20x20 resin coated
When I was a little girl my Aunt had an all-white long-haired Persian cat named Sadie. There was nothing in life I wanted more than an all-white fluffy cat of my own. Sadie never liked me. Probably because I pet her tail backward to see what would happen. When I was five, my uncle had returned from a trip to Australia. He had brought me a gray and brown koala puppet. Her ears were fluffy white just like Sadies tail, so I named her Sadie.
Sadie the koala became my childhood companion. She went everywhere with me. Once Pretzel our dachshund got her and ripped up her nose. My grandfather did “surgery” on Sadie and sewed her black nose back together. He was always a hero and that’s only one example. I can still feel sitting intensely in his amber-lit kitchen, the smell of burnt coffee and peanut butter and toast. He always sat at the head of his kitchen. I was so afraid she wouldn’t be the same after she had been hurt. But my Grandfather was magic, and Sadie was even more important to me. She slept with me every night and I’d bring her to school in my backpack. She knew how awful school was.
In my early 20s when my life got really crazy, everything I owned was thrown onto a curb in February on Lake Shore Drive in Chicago. I was so far gone it didn’t matter. I picked up a photo album of my daughter, a blue glass bowl, and walked away from all of it. Sadie was in that pile.
I think there are layers of going to hell and getting out of hell alive that we are all required to experience each lifetime. I’ve always considered this specific lifetime advanced placement life.

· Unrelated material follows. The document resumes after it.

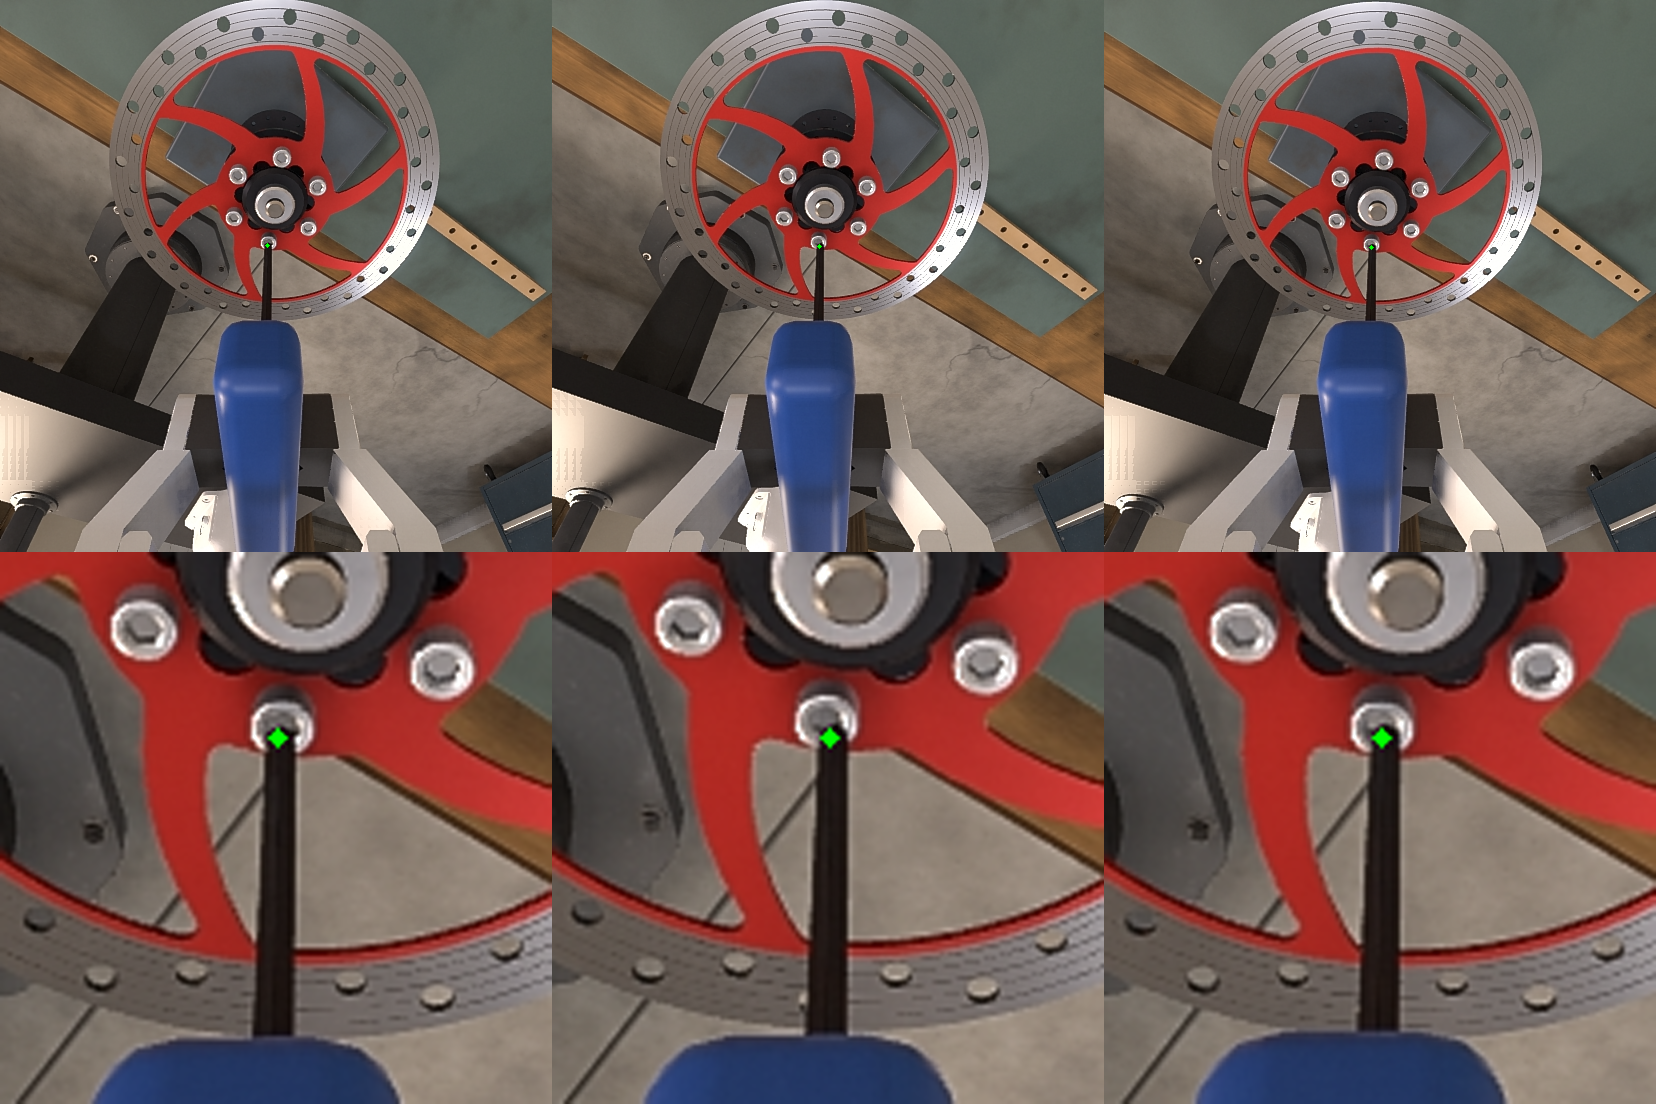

15 years after the Chicago in February drama - a lot of therapy, recovery, yoga, meditation, art and healing had happened. My then love interest moved to Las Vegas to try to see if we could be in a relationship together. We had already both known for half of a year that we were meant to be together. We met on a fluke for one day and he traveled around the world for a year - writing to me about each place he visited. He taught me that the world was an adventure to be seen and felt, and that anything in life is possible. Perth, Australia was the last place he traveled to before he moved to Las Vegas.
Kevin and I had a connection like I had never experienced. He has this way of allowing me to always feel listened to,valuable, and safe. He has the most emotional intelligence I have ever seen in a person and tells the best, most animated stories. Those are my favorite things about him.
When he finally moved here, he walked up to me in the airport. I was so nervous I was speechless. Under his left arm was a gray koala bear, with a giant black nose and fluffy white ears. I was so overwhelmed that I had no ability to explain.
That was six years ago. Seeing my future husband walk up to me in an airport after a year apart - walking towards me to start our lives together holding a near replica of my childhood stuffed toy - completely by coincidence (I never told him about Sadie) - was like dumbfounded, overwhelmed, exuberant joy. But also a sparkling comfort and sweeping sense of movement.
To me, those feelings are exactly what this painting looks, feels like and moves as. There are parts of ourselves that we think we will never get back, only for them to come strolling up to us - a gift within a gift - that we don’t see coming.
This is a painting about joy and surprise. Everything about her is over the top and dramatic - a moment of perfection.